Parlamentares do governo e da oposição da Coreia do Sul se mobilizaram para acelerar a aprovação de um acordo comercial com os Estados Unidos, após o presidente Donald Trump ameaçar elevar tarifas sobre produtos sul-coreanos de 15% para 25%.
Segundo a agência Yonhap, o Partido Democrático, principal legenda da oposição, realizou consultas com autoridades do governo e anunciou que pretende analisar o projeto de lei e levá-lo à votação já no próximo mês. A sigla também defendeu apoio bipartidário, diante do risco de prejuízos econômicos caso as tarifas mais altas sejam efetivadas.
A reportagem destaca ainda que o partido governista respondeu a questionamentos levantados pelos Estados Unidos sobre o setor digital, esclarecendo que essas questões não estariam diretamente relacionadas à política tarifária anunciada por Trump.

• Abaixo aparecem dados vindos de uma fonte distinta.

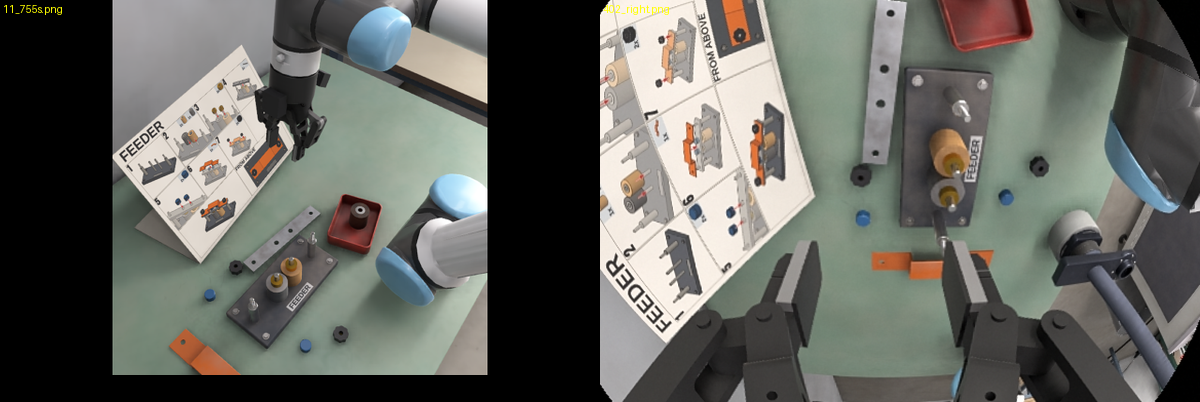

Em paralelo, o gabinete presidencial sul-coreano informou nesta terça-feira (27) que pretende implementar o acordo tarifário e reagir com “calma” às declarações do presidente norte-americano. A porta-voz Kang Yu-jung ressaltou que qualquer mudança nas tarifas só entraria em vigor após a conclusão de procedimentos administrativos também nos Estados Unidos.
O presidente da Comissão Parlamentar de Comércio, Indústria e Energia, Lee Chul-gyu, afirmou que a aprovação de acordos internacionais no país costuma levar de seis a sete meses. Segundo ele, há uma percepção de que Washington não compreende plenamente o funcionamento do processo legislativo sul-coreano.
Ainda de acordo com o gabinete presidencial, uma reunião de emergência foi realizada na Casa Azul para avaliar o cenário e discutir estratégias de resposta. O encontro contou com a participação remota do ministro do Comércio, Indústria e Recursos, Kim Jung-kwan, que cumpre agenda oficial no Canadá.
Após encerrar os compromissos no país norte-americano, Kim deve viajar aos Estados Unidos para tratar diretamente das tarifas com o secretário de Comércio americano, Howard Lutnick. Além disso, o principal negociador comercial sul-coreano, Yeo Han-koo, também tem visita prevista a Washington nas próximas semanas para reuniões com o representante comercial dos EUA, Jamieson Greer.
O movimento de Seul revela o grau de tensão nas relações comerciais bilaterais e o temor de que uma decisão unilateral de Washington provoque impactos imediatos na economia sul-coreana.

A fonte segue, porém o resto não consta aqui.